Со смертью Бродского и началом цикла «Потом» обреченность
встречи превратилась в ее невозможность. Долгий путь пройден от трагедии стихов
«Ты предпочитал — ангелов» (1996):
Мы согласно парим над твоим прахом.
После первого недоверия мы беремся за руки.
Картина сюрреалистична, как и сплоченность ангелов. Образ их
навевает не умиротворение, а жуть: «от посиневших // лодыжек до волос,
взвихренных дымом». Бытие их странным образом двоится на земное и небесное.
Вероятно, для осознания, каким оно предстало в «Наконец все пошло на лад» (2000),
и для складывания параллели «человек — образ» понадобилось время, много времени
— до наступления нового тысячелетия. Некоторые мотивы, встречаемые в ранних
стихах, претерпели трансформацию в зрелой лирике Аллевы:
Теперь ты сам уже совсем не ты,
а зеркало.
Сборник символично продолжает в нашей стране череду изданий и
публикаций, посвященных Иосифу Бродскому. За последние несколько лет их было
внушительное число: воспоминания («Бродский среди нас» Э. Проффер),
филологические исследования («Словарь цвета поэзии Иосифа Бродского» В.

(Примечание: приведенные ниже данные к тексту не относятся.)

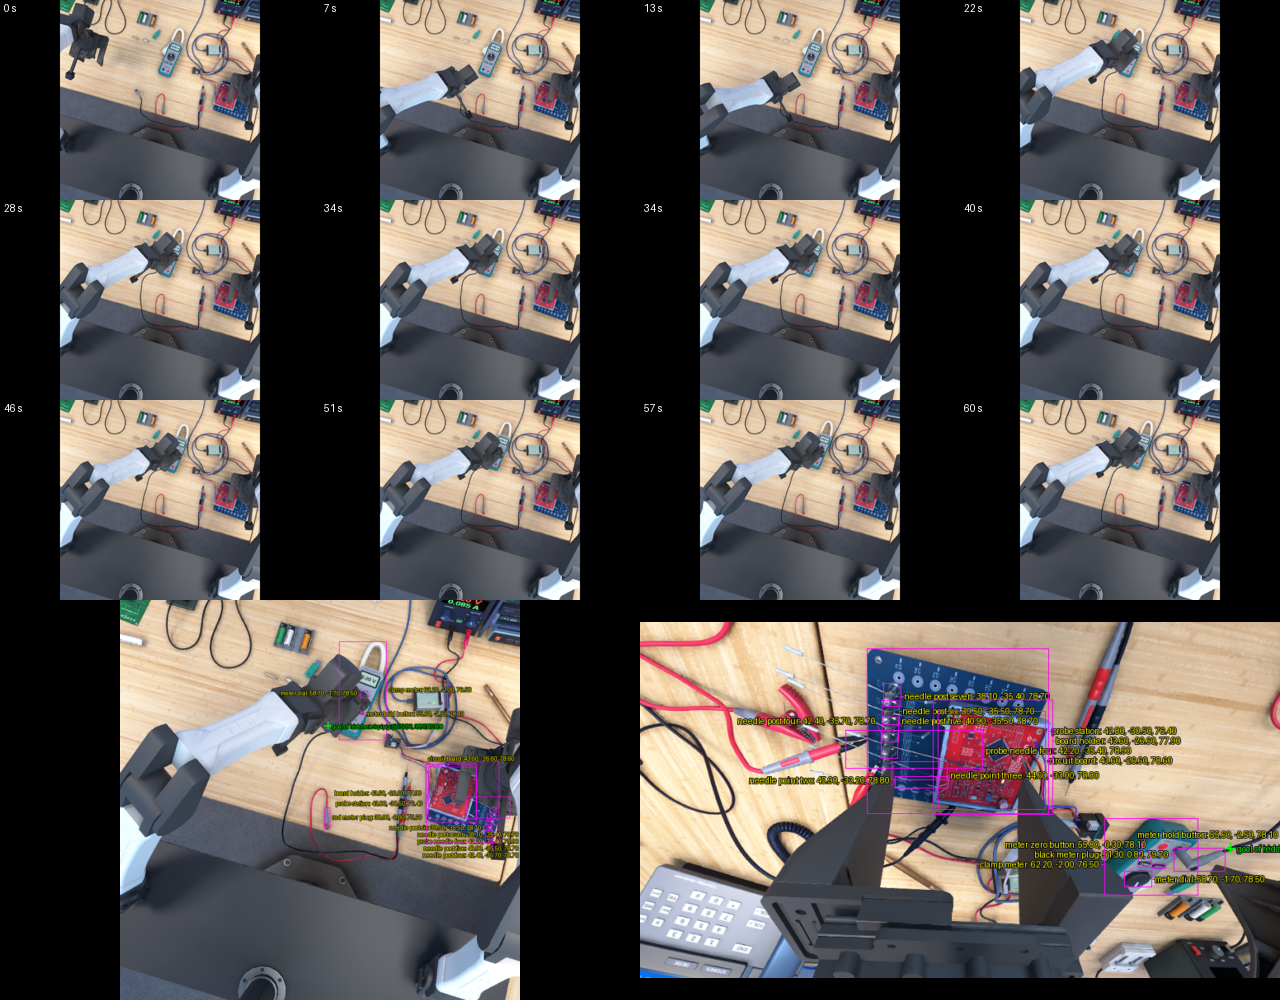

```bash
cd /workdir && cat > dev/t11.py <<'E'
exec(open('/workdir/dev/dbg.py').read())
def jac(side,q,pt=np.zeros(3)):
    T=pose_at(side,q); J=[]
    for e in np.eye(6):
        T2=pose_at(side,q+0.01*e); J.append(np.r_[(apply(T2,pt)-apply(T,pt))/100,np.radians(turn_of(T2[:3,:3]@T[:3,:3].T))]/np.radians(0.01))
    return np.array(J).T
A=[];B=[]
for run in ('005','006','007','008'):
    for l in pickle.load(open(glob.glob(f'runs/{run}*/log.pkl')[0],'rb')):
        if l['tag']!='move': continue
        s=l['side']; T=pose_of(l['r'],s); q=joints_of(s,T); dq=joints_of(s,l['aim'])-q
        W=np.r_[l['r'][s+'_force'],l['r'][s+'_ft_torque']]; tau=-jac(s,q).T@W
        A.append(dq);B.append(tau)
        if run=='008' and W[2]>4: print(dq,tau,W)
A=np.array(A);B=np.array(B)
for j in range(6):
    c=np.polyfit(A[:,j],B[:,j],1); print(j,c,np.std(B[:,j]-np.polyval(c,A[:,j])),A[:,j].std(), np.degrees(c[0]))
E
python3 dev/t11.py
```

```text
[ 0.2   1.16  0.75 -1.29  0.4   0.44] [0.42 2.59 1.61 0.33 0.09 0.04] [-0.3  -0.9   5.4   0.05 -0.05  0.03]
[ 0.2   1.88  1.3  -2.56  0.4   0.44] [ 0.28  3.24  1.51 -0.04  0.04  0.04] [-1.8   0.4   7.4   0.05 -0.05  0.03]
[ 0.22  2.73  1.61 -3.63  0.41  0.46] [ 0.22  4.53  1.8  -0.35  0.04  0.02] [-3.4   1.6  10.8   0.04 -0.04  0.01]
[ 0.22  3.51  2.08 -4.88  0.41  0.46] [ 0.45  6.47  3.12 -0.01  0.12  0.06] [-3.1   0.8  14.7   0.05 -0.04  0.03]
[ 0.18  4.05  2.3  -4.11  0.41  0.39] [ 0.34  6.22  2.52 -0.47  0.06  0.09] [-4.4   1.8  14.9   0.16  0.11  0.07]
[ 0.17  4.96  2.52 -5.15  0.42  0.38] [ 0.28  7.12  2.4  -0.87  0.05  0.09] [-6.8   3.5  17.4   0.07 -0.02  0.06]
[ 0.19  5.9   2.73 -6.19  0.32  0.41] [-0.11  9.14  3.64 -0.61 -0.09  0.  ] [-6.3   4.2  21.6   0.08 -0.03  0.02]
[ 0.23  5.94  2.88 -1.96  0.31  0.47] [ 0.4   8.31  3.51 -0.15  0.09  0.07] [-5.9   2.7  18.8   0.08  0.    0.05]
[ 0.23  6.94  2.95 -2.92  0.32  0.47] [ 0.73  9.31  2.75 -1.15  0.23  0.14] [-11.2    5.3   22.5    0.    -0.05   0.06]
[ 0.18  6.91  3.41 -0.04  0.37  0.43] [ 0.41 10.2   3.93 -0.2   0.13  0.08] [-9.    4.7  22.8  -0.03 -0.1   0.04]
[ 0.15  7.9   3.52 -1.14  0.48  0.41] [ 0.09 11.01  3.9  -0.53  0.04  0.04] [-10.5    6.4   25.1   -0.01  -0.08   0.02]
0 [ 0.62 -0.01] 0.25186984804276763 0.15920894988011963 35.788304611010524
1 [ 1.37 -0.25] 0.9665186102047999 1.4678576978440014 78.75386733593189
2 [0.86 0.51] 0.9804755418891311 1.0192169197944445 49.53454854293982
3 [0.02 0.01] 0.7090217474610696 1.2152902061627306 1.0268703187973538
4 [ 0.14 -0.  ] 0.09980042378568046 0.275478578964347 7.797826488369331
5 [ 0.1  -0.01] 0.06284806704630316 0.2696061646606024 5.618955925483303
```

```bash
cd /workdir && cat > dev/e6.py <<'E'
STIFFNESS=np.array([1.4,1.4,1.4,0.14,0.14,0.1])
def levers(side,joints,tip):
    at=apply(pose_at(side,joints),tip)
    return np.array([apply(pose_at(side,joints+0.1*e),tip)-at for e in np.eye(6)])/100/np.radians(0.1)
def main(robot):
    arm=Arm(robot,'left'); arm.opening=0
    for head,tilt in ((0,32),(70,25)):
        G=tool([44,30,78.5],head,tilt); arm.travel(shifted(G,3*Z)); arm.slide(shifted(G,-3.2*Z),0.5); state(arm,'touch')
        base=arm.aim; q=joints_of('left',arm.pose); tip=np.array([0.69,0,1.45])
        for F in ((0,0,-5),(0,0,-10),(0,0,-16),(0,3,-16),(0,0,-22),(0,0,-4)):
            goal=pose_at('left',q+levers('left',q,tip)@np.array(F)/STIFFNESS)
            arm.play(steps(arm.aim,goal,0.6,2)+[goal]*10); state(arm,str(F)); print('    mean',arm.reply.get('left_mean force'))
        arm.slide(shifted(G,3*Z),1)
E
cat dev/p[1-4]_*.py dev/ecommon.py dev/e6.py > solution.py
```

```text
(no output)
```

Полухиной), документальный фильм («Бродский не поэт» А. Желнова и Н.
Картозии). Теперь появилась и книга, содержание которой представляет собой
многолетний страстный монолог, заключенный в свободные строфы европейского
стиха. И не то чтобы «Наизусть» по степени актуальности полностью принадлежит
нынешнему году или столетию; она равнозначно встраивается в контекст 80–90-х
годов XX века. Можно угадать своевременность этих стихотворений уже в период
знакомства Аллевы и Бродского. Еще через несколько лет многие произведения
стали откликом на его уход из жизни. Наконец, сегодняшний день, когда
расстояние между эпохами еще увеличилось, предлагает читателю осознать и
прочувствовать «Наизусть» именно как опыт поэтической ретроспекции.
Говоря о книге, нельзя обойти стороной работу переводчиков:
Льва Лосева, Глеба Шульпякова, Михаила Еремина, Олега Дозморова и Максима
Амелина. Уже перечисление имен дает понять, что переводом книги с итальянского
занимались отнюдь не случайные люди. Синергия такого сотрудничества принесла
плоды, и при чтении легко улавливаются колебания авторской интонации.